The chemistry of decay

Iron components in the Mary Rose, such as nails and bolts, have long since corroded, infusing the nearby wood with iron.

Iron components, such as guns, have corroded and infused the ship's wood with iron.

The wood is also impregnated with sulphur. In seawater, bacteria feeding on organic matter give off the compound hydrogen sulphide. The ship has therefore been bathed in this sulphur-containing compound.

Iron and sulphur weren’t problems when the ship was submerged, because there’s not much oxygen in seawater. When exposed to air, sulphur combines with oxygen to produce sulphuric acid, a reaction that’s sped along by the presence of iron. Sulphuric acid - the same kind that’s in acid rain - destroys the cellulose in wood, causing it to weaken and crumble.

These threats were recognised thanks to the earlier restoration of the 17th century Swedish warship Vasa.

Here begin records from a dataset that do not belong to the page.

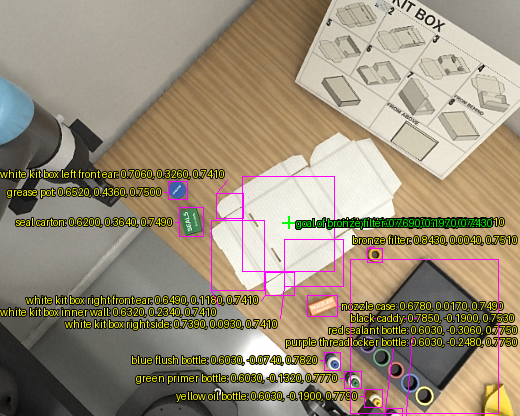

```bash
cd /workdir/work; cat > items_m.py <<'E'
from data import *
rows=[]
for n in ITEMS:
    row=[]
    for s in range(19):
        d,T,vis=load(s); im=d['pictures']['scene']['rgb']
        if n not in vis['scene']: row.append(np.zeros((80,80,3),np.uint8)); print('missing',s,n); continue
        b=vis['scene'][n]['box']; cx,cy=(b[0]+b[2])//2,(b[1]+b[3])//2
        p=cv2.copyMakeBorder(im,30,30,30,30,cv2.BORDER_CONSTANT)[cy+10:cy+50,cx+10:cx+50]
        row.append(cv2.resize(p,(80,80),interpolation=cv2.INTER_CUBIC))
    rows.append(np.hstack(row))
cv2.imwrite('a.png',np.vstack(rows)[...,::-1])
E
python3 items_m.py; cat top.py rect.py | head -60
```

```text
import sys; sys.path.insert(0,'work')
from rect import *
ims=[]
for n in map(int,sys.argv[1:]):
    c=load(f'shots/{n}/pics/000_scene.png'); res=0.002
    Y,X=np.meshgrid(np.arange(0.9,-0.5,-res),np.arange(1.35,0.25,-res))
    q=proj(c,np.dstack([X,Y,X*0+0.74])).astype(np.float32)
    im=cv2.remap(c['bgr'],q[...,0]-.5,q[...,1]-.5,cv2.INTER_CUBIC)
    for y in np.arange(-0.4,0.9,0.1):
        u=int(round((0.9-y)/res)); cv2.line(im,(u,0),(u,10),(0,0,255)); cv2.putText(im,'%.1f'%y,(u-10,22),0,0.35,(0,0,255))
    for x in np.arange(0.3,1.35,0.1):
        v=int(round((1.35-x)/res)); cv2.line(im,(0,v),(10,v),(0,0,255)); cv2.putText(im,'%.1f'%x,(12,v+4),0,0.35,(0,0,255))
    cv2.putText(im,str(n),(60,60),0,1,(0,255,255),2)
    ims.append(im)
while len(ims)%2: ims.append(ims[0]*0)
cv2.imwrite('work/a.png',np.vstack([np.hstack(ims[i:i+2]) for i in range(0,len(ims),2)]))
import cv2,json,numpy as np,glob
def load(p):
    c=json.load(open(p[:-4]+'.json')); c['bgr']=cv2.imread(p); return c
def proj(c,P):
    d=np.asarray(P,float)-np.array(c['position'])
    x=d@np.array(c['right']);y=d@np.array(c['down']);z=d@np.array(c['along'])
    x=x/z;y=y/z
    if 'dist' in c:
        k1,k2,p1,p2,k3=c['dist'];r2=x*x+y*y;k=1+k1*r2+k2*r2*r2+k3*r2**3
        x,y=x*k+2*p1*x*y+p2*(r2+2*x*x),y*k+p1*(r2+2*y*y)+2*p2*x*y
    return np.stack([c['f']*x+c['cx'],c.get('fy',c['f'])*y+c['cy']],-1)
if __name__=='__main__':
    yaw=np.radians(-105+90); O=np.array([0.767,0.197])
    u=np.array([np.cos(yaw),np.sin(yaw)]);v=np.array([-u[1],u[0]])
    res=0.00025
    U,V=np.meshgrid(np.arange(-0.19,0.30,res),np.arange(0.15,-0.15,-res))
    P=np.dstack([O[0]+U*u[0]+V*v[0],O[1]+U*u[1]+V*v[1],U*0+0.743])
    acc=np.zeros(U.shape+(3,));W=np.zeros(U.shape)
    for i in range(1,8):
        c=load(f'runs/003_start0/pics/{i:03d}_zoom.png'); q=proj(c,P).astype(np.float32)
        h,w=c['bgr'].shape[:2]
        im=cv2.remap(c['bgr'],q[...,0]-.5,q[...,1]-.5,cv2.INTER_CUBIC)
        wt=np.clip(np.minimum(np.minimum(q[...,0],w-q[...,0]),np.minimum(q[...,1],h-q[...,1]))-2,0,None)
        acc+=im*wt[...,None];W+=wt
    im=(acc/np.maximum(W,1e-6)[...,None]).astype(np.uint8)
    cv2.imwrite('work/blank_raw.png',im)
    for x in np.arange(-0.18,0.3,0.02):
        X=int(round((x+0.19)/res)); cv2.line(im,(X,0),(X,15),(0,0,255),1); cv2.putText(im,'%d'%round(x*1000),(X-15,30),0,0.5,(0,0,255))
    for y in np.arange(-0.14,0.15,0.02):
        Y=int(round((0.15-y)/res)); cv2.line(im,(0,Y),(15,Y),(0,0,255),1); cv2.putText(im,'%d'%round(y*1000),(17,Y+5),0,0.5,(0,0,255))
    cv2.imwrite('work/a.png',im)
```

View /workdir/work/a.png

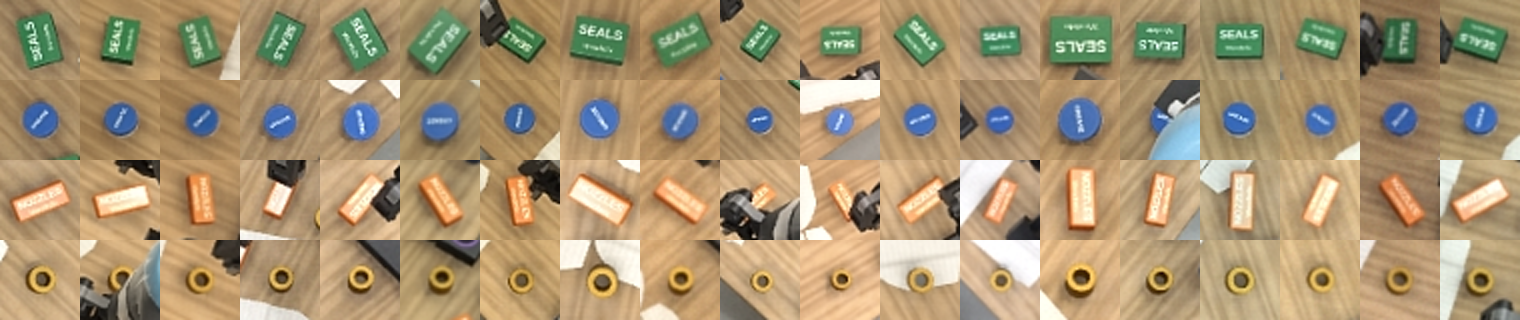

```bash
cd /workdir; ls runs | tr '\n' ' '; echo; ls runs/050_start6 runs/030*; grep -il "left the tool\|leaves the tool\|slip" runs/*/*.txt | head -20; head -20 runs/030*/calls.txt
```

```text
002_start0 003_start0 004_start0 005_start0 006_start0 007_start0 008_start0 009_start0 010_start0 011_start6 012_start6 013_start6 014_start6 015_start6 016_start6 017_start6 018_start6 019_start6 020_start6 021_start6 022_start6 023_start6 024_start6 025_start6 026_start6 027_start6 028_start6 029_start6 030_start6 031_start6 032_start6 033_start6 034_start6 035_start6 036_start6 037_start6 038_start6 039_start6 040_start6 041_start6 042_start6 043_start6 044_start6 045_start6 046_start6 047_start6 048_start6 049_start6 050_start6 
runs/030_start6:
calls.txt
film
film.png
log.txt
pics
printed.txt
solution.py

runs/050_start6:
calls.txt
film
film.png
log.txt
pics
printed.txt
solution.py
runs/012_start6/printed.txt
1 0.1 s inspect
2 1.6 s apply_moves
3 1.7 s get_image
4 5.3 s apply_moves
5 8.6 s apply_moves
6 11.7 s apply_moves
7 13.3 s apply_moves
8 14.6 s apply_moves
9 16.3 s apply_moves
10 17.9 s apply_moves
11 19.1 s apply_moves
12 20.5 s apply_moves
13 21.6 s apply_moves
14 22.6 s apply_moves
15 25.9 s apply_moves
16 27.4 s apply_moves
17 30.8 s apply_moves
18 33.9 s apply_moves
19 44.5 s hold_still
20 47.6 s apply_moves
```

Research published in 2002 found that the Vasa harboured a surprisingly large concentration of sulphur. Further measurements revealed that both ships contained about 2 tons of sulphur. (The Mary Rose, for reference, weighs only 280 tons in total.)

In addition, the Vasa research showed that thousands of new iron bolts installed as part of the restoration work had added to the problem by spurring the formation of sulphuric acid. Luckily, the Mary Rose restorers had opted for non-reactive titanium bolts.

Still, if the Mary Rose is to last for future decades and centuries, researchers needed to find the quantities and locations of the sulphur and iron compounds in the wood. So, scientists from the Mary Rose Trust approached the Diamond Light Source in 2008 to scrutinise samples of the ship at a molecular level.

Molecular measurements

The combined research team analysed both the baseline chemistry of the ship as well as how that chemistry changed when treatments were applied to the wood.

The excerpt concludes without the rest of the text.